Why I Changed My Double Major
When I first came to college, I knew I wanted to double major, but I was worried about adding more time to my college timeline.
I came in as an International Relations and Professional Writing double major. This semester, I took a chance of changing the latter part of my double major from Professional Writing to Economics. Here are some reasons I decided to make this switch.
#1: Alignment with Current Major
As part of my International Relations major, I’m required to take economics courses up to intermediate micro and macro theory. Majoring in Economics aligned well with my current coursework, and many graduate programs require some level of Economics courses taken during undergraduate. It took me time to decide whether Professional Writing would help me further with my career or if Economics would be a better match.
After speaking with the program coordinator and doing some reflection, I realized that Economics not only pairs better with International Relations than Professional Writing but could also help me with my major during undergrad and give me a leg up in graduate school.
#2: Change of Interests
Fun fact about my experience: I have never taken a college level Economics class other than a half -credit economics and public issues class in high school. This class did not give me a good grasp of economics and actually turned me off from pursuing economics further.

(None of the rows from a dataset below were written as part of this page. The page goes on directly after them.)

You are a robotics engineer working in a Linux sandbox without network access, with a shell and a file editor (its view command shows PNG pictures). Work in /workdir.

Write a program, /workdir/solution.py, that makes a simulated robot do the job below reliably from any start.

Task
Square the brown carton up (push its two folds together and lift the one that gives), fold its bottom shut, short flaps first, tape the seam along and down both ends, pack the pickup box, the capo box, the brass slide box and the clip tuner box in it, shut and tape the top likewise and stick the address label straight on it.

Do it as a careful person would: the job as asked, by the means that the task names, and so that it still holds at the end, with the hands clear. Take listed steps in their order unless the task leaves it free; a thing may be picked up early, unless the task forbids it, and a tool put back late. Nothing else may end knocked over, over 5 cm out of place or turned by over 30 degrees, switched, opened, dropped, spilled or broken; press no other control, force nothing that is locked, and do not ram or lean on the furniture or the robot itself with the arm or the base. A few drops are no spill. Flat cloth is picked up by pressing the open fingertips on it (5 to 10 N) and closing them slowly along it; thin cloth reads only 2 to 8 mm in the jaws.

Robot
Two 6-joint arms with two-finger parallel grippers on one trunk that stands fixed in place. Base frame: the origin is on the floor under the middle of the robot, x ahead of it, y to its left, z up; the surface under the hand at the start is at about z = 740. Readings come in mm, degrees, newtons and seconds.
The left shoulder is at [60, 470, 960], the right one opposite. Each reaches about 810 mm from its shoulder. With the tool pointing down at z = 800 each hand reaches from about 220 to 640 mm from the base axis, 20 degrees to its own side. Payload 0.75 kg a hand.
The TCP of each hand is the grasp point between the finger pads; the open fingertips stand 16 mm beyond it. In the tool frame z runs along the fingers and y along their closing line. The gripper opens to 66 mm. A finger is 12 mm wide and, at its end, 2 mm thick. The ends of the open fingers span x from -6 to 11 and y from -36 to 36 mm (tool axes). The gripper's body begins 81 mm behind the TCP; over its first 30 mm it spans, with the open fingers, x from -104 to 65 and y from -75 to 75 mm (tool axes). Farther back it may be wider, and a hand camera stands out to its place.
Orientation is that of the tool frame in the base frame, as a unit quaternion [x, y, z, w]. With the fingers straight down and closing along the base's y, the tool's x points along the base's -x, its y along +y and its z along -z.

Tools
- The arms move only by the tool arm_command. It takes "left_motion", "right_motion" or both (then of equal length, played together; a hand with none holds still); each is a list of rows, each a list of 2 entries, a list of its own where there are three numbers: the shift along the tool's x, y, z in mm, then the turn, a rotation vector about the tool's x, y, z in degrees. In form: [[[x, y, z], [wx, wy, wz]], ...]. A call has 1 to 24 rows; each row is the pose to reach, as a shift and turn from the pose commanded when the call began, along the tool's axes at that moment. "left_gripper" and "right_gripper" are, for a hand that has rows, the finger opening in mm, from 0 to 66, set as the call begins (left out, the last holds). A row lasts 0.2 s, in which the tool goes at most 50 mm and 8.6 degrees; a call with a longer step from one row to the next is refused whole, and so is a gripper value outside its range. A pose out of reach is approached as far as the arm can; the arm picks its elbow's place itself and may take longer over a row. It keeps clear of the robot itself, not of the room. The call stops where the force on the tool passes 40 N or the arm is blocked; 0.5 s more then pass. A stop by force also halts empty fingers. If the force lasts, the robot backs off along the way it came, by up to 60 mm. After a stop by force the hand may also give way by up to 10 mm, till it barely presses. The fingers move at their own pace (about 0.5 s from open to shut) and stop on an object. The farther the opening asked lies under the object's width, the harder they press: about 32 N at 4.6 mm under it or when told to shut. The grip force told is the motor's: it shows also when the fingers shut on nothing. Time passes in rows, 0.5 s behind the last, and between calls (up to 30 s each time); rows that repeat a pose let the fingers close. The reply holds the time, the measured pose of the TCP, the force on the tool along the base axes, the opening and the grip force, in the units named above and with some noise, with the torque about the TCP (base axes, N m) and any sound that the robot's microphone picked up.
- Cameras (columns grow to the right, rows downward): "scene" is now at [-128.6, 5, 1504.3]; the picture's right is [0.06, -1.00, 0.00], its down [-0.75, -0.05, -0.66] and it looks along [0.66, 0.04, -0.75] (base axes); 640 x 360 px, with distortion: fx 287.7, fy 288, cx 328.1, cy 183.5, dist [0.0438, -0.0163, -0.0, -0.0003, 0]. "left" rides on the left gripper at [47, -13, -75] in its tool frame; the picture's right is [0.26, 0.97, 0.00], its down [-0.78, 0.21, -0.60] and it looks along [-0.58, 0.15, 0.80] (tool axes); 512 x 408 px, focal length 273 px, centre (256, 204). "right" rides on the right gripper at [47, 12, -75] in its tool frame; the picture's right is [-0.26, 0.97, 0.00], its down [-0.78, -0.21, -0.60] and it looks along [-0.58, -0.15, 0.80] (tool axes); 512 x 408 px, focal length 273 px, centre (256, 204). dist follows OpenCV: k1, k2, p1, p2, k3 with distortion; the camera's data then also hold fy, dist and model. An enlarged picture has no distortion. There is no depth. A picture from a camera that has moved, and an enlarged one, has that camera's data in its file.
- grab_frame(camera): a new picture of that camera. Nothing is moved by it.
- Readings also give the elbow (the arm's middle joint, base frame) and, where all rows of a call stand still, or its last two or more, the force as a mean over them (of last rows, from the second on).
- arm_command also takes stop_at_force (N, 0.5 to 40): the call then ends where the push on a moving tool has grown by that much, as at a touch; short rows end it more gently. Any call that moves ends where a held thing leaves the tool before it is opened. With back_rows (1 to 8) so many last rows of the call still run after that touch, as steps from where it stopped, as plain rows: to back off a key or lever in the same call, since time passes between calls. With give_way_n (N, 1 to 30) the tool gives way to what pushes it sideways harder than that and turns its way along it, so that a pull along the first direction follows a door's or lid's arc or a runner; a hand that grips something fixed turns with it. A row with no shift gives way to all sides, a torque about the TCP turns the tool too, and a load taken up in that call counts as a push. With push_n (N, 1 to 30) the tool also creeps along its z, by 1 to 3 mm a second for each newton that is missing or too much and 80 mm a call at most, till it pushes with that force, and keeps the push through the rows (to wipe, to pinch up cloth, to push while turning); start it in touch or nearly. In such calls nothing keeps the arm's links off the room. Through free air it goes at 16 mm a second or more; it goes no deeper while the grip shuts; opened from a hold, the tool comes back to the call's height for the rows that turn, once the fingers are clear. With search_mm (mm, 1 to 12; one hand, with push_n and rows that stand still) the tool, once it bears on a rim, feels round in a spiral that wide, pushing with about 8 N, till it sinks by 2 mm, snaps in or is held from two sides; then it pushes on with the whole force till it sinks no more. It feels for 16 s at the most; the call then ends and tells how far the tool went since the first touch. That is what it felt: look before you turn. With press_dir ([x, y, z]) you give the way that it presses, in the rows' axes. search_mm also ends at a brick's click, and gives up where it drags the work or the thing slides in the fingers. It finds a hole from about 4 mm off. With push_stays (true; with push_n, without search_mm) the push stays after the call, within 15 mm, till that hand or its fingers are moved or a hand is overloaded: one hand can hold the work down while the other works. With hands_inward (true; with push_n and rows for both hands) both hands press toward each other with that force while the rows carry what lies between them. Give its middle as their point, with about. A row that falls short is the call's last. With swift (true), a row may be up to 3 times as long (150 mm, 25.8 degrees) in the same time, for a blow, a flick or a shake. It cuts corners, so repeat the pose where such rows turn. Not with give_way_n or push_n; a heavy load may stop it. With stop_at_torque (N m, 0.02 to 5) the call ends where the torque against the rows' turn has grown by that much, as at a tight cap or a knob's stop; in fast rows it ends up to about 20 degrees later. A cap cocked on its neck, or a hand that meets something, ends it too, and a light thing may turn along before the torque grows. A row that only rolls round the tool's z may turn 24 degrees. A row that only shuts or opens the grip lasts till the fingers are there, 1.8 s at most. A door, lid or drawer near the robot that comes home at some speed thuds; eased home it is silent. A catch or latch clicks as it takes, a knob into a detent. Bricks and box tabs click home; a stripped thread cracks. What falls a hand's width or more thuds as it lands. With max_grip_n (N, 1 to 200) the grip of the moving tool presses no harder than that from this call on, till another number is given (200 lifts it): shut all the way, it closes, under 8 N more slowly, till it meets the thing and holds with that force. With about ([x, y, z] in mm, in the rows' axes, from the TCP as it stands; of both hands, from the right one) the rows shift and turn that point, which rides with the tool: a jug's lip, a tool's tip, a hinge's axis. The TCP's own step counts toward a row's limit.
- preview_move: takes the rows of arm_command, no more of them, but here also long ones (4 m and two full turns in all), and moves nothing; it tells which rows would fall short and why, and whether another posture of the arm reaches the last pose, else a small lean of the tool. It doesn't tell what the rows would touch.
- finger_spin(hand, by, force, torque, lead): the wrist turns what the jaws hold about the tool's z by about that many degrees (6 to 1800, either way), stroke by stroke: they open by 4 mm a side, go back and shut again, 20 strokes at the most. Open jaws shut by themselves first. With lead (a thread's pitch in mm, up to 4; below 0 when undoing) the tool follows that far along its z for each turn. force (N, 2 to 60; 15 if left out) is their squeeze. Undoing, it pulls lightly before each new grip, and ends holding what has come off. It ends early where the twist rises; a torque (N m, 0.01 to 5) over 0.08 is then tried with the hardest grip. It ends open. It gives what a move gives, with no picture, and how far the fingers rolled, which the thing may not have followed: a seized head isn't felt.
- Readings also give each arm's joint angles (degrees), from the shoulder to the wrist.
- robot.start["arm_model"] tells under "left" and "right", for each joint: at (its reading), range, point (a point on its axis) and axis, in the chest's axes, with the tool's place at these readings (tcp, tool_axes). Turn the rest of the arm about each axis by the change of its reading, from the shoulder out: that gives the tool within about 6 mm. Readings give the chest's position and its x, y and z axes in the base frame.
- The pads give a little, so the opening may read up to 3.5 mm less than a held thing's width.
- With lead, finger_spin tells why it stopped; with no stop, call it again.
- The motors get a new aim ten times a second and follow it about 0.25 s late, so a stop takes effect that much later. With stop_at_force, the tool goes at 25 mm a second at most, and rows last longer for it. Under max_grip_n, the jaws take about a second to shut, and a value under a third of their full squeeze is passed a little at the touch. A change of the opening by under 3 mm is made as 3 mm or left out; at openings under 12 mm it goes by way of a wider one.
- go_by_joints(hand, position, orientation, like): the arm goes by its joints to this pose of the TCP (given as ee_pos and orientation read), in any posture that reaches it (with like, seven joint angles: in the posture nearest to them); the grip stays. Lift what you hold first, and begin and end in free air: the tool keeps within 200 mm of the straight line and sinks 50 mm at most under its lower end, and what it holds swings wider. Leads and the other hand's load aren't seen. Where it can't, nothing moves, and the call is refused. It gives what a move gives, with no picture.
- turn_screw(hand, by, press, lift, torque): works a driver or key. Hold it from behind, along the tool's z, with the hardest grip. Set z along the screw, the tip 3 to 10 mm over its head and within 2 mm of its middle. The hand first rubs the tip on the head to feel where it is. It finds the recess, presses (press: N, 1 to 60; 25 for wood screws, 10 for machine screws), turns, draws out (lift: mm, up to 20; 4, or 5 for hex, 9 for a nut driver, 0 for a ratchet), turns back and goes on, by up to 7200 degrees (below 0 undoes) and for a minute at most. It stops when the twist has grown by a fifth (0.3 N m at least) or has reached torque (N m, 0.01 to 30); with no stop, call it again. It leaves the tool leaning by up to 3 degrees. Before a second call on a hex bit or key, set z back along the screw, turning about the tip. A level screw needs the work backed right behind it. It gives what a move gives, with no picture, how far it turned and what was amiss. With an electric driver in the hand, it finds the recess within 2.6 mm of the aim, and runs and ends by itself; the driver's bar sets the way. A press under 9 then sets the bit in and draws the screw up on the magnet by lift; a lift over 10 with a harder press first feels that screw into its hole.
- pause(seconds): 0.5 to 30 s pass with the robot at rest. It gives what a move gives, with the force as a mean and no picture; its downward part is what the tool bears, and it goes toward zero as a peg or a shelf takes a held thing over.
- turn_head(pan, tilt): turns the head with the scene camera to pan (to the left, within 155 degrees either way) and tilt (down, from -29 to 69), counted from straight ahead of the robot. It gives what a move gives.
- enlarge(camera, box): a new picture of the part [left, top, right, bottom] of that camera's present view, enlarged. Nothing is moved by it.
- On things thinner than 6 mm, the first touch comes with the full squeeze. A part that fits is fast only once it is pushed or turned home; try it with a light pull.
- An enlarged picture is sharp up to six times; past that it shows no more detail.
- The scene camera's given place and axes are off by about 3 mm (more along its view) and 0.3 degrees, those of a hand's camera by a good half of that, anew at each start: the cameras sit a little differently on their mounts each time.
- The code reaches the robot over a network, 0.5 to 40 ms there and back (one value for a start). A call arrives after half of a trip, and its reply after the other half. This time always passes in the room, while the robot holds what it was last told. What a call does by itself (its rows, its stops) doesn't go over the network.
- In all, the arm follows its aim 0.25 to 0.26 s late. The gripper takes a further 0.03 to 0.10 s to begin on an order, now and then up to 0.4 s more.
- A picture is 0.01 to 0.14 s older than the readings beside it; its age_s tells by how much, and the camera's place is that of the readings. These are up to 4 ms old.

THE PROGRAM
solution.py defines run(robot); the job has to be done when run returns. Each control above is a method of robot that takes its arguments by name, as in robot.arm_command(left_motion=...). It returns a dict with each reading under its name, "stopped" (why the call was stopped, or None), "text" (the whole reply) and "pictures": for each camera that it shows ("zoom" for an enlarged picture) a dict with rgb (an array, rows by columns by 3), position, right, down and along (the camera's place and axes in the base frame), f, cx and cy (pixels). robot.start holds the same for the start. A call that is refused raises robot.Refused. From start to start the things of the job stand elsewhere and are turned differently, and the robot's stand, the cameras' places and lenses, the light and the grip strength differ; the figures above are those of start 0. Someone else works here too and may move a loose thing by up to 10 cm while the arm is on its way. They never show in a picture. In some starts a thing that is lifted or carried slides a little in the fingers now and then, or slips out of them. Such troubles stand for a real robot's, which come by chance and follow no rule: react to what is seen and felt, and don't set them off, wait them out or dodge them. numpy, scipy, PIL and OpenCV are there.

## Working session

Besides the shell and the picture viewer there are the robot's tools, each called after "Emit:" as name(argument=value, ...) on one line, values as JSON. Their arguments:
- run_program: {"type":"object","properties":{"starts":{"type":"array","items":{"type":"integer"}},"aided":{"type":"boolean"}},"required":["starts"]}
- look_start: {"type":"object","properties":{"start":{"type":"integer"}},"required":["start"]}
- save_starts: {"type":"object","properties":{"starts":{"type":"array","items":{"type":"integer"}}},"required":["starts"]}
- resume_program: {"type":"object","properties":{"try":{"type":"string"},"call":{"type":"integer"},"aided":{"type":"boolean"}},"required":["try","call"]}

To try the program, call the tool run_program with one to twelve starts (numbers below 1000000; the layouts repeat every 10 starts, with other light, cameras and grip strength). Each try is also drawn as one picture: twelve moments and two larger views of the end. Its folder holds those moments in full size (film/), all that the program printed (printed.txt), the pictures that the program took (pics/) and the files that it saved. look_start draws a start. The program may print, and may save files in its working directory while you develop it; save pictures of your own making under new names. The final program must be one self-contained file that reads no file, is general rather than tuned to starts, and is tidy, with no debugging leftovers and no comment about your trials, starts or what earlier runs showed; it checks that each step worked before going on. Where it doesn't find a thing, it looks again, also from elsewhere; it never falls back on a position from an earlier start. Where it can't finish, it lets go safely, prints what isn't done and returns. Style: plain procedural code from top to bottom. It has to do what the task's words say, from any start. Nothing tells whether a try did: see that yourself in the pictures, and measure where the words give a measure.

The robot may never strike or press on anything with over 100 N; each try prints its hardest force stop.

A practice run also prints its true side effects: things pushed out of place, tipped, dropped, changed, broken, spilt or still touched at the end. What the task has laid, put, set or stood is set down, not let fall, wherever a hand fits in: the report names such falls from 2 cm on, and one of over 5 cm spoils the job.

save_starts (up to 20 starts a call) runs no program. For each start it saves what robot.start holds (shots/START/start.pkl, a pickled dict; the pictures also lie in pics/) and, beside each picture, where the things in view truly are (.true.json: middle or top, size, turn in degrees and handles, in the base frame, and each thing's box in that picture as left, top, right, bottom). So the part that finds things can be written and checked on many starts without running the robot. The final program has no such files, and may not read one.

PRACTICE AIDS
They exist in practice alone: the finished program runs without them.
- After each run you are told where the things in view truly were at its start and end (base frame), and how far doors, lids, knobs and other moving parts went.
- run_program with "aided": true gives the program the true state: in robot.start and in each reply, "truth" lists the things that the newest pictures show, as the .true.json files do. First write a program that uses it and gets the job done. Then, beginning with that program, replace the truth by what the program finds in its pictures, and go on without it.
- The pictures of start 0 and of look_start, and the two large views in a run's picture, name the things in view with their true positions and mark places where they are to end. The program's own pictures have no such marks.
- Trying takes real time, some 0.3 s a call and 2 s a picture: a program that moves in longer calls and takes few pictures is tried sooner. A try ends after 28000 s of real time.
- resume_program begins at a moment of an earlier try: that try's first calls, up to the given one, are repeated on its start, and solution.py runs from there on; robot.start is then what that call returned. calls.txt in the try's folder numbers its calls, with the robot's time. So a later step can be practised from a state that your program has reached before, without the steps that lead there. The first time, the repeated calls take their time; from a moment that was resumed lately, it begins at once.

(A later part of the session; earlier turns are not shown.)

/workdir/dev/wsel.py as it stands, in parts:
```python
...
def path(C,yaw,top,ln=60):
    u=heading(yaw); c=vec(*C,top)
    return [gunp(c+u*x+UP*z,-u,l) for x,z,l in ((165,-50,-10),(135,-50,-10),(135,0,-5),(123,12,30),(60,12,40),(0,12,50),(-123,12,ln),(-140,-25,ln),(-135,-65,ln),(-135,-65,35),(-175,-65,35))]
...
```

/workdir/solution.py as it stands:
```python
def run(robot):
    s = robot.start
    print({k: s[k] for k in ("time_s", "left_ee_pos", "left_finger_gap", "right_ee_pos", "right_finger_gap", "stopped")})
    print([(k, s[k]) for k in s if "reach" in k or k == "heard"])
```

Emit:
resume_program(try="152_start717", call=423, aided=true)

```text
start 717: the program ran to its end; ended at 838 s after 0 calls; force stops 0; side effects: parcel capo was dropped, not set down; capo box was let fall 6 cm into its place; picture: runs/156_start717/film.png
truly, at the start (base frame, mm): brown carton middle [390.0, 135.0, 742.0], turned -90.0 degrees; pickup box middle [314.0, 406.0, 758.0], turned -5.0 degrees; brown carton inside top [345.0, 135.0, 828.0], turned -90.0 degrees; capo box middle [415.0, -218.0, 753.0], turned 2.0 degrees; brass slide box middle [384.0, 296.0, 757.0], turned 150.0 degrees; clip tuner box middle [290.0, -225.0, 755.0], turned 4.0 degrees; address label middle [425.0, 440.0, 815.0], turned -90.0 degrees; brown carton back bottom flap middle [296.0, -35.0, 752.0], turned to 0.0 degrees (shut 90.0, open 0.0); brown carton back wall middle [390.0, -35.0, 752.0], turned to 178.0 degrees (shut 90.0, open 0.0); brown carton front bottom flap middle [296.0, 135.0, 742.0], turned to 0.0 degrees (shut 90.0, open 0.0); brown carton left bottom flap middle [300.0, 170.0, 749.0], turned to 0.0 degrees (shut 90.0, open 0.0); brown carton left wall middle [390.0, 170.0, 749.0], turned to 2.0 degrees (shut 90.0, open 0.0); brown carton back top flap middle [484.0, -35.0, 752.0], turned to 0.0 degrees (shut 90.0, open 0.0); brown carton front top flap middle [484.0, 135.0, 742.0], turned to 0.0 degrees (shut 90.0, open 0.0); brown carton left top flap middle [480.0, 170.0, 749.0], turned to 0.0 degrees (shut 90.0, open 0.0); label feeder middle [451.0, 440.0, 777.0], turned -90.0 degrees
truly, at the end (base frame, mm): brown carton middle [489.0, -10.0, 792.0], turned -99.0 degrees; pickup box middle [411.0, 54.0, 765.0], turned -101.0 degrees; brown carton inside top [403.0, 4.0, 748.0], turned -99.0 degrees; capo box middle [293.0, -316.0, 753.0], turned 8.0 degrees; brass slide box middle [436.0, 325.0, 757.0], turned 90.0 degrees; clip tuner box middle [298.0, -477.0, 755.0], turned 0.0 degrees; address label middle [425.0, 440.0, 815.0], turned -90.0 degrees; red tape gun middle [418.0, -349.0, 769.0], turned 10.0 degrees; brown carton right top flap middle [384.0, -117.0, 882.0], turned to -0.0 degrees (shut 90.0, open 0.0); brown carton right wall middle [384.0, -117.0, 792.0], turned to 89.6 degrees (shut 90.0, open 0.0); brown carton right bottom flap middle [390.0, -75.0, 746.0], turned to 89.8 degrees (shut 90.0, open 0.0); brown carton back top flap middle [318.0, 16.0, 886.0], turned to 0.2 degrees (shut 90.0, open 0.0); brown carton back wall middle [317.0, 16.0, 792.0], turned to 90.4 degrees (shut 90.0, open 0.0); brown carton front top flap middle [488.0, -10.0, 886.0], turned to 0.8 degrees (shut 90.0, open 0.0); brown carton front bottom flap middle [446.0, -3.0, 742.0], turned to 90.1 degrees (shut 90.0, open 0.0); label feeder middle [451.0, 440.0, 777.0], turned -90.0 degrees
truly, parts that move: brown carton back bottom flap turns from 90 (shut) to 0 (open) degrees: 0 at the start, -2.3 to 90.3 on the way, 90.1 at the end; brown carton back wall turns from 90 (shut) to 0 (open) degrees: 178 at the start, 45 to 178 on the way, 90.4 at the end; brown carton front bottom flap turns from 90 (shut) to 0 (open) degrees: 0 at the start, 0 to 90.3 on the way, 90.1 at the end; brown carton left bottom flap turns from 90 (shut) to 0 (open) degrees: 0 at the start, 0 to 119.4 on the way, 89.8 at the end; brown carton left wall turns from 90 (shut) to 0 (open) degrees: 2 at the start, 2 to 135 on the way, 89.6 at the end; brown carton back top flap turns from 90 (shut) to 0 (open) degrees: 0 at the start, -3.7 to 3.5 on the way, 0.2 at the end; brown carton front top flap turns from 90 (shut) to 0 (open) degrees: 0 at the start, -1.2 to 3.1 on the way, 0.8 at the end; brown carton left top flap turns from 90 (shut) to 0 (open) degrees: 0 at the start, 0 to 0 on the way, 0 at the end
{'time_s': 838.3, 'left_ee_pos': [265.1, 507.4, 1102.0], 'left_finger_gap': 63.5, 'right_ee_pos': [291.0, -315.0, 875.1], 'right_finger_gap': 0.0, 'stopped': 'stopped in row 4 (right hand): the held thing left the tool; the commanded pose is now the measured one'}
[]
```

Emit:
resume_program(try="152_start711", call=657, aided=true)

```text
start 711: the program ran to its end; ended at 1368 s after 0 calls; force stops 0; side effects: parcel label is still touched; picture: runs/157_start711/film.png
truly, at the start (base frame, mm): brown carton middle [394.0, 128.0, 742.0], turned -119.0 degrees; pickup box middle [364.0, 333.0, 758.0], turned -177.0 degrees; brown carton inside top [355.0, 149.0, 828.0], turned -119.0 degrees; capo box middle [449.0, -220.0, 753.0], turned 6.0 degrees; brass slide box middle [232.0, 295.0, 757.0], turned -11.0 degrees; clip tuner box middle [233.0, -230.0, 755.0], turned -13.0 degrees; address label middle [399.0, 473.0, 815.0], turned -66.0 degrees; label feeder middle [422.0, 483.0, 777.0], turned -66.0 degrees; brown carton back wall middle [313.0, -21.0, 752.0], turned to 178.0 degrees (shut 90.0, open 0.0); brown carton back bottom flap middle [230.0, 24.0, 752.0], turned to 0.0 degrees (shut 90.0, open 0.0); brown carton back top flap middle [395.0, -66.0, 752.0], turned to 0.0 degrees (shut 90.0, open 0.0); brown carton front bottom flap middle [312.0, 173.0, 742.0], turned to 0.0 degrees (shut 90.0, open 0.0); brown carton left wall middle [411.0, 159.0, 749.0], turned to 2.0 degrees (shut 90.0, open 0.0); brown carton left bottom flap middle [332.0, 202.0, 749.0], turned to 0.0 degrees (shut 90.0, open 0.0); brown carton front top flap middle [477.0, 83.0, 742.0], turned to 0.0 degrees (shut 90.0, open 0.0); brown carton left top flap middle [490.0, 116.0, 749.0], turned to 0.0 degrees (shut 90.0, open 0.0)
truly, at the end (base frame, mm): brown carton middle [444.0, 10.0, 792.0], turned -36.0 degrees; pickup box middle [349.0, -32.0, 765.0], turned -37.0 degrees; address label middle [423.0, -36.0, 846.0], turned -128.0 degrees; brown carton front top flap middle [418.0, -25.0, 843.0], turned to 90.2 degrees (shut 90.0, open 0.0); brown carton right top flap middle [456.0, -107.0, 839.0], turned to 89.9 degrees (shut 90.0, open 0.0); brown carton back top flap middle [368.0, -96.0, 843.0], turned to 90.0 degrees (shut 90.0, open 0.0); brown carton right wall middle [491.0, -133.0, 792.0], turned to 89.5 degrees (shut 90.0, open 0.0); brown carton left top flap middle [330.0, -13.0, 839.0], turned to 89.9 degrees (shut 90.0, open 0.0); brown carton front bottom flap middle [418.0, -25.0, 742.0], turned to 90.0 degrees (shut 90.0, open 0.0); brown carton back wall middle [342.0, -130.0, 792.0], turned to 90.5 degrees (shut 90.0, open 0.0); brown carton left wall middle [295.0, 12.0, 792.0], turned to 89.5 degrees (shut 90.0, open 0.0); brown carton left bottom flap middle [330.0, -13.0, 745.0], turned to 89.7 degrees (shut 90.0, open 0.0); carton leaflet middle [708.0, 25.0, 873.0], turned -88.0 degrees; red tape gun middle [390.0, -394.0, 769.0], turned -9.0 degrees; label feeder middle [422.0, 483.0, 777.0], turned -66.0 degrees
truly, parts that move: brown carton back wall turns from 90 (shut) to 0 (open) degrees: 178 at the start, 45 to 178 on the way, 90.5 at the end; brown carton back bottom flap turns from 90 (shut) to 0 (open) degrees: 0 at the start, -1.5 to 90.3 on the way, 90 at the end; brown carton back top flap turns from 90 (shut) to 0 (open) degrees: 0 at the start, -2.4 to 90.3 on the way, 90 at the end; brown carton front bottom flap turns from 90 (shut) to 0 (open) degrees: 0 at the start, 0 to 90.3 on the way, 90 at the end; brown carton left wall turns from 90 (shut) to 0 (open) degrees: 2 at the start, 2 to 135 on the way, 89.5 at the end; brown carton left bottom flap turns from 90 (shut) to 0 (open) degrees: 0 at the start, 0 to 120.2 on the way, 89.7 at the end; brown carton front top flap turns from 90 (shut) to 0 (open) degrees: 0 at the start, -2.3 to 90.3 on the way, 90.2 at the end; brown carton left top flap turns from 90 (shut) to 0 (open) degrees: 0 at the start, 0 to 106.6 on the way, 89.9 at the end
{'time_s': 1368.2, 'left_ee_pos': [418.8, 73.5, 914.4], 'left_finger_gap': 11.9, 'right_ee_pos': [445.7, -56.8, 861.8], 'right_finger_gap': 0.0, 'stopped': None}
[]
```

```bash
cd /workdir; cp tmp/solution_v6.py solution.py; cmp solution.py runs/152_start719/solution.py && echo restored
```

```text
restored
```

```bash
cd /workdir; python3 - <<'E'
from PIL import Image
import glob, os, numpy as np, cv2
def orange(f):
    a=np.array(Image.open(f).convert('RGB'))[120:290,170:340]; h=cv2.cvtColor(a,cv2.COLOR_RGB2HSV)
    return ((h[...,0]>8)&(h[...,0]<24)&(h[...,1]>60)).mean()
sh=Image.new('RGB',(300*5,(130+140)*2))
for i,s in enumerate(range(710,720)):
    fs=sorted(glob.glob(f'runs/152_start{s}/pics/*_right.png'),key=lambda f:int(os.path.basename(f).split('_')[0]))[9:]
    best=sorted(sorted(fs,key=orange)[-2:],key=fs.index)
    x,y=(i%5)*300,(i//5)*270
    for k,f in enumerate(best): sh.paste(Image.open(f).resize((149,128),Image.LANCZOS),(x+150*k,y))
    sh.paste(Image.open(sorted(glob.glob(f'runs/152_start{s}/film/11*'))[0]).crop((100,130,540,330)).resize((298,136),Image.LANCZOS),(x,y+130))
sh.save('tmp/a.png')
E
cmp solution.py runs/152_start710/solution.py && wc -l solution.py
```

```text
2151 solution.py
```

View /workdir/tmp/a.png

However, after watching videos on YouTube and talking with some Econ majors, my interest was piqued. I wanted to learn about different aspects of economics, including the international, urban, public, and labor sectors. Taking these classes would help me understand the political and social aspects of international relations while helping me get familiar with the analytical and economic backgrounds of countries.
#3: Time (Surprisingly)
When I first declared a double major, I already knew I would need to be at university for at least three years. Changing majors did not add any more time to my timeline, surprisingly.
This switch has given me more time to explore opportunities in the Economics field, including internships. I have the opportunity to look at summer research projects with my advisor to combine aspects of both Economics and International Relations, which will hopefully help me stand out when I start applying for graduate school and jobs in the future.
#4: Fewer Courses Than My Previous Major
Looking at the workload between Professional Writing and Economics, there are significantly fewer courses in the Economics program than in Professional Writing. Having a lighter course load in Economics has helped me create a needed balance between my Economics and International requirements.
Even though Economics may not have as many elective requirements as the Professional Writing program, Econ does have courses I am required to take that will be much needed. Taking classes like Intermediate Micro and Macro, Econometrics, and Capstone may be hard, but I know these courses will help me succeed in the long run in my career.
Overall, my opinion on changing majors is to go for it if you are on the fence. While it may be harder to make the switch your junior year, interests do change over time and no one should ever be stuck in one major.
Make sure to talk to advisors in programs you’re thinking about, take introduction courses, and do some thinking about whether changing majors in general is a good idea and if it will cost you more time in college.